S. E.-M. : Ah oui ! Durant mon parcours dans l’entrepreneuriat, j’ai d’abord été accompagnée par des structures « généralistes », puis plus tard par la fédération Les Premières qui est spécialisée dans l’entreprenariat féminin. Et j’ai tout de suite vu la différence ! Déjà du point de vue financier, les femmes vont plutôt penser à payer les autres avant de se payer elles-mêmes correctement. On sait que les femmes sont moins payées que les hommes, et même lorsqu’on est cheffe d’entreprise, on a tendance à se l’appliquer à soi-même. Aborder le business est également beaucoup plus facile pour un homme que pour une femme. L’accès aux financements a été compliqué pour moi au départ et c’est aussi le cas pour pas mal de femmes. Quand on va chercher des financements, on ne nous pose pas les mêmes questions que celles que l’on pose aux hommes, notamment par rapport à la vie familiale, aux enfants et au temps que cela va nous prendre. Enfin, je dirais que dans l’entrepreneuriat, les femmes vont beaucoup plus réfléchir au bien-être des collaborateurs et à l’impact de leur action sur la société, quand les hommes seront seulement focalisés sur la performance.
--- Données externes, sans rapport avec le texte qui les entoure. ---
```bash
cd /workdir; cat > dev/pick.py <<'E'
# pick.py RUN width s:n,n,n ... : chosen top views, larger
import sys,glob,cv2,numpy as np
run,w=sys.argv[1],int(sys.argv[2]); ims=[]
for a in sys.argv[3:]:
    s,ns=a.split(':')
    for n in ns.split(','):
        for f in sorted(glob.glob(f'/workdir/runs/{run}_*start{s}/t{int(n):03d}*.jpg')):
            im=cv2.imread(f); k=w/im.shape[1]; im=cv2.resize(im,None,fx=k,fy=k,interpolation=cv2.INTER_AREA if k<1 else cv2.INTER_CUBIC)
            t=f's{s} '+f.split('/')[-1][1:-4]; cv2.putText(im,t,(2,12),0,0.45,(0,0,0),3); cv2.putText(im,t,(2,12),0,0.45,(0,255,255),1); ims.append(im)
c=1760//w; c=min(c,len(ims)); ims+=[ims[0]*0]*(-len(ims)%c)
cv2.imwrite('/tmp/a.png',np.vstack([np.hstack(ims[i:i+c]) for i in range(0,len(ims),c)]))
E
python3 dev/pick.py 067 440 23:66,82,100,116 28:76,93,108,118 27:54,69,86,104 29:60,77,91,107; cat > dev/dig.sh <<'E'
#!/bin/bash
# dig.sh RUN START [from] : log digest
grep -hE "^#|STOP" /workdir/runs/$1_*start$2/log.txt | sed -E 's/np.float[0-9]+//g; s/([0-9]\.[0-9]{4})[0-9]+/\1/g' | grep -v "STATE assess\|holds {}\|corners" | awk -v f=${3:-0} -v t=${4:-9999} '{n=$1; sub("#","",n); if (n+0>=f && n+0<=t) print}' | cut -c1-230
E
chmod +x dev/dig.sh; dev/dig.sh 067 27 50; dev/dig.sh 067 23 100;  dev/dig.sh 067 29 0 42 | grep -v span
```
Avez-vous privilégié des recrutements féminins dans votre société ?
S. E.-M. : Oui. Tous les postes clefs dans ma structure sont occupés par des femmes. Nous sommes également engagés avec la Fondation des femmes. C’est important pour moi que tout le monde soit logé à la même enseigne et que la vie personnelle n’ait pas de lien avec la vie professionnelle.
Avez-vous des conseils à donner aux femmes qui voudraient se lancer dans l’entrepreneuriat ?
S. E.-M. : Oui. Premièrement penser à bien se rémunérer et à prendre en compte ses propres contraintes. C’est très important de ne pas se retrouver en burn-out ou en conflit avec sa propre vie personnelle. Il est aussi primordial de bien s’organiser pour que toutes nos contraintes soient intégrées à l’entrepreneuriat. Il faut que ce critère soit absolument non négociable. Je dirais également qu’il faut oser, ne pas écouter ses craintes et surtout ne pas avoir le syndrome de l’imposteur parce qu’on est une femme. Souvent on se créée soi-même ses propres freins. Il faut avoir de l’audace au même titre que les hommes.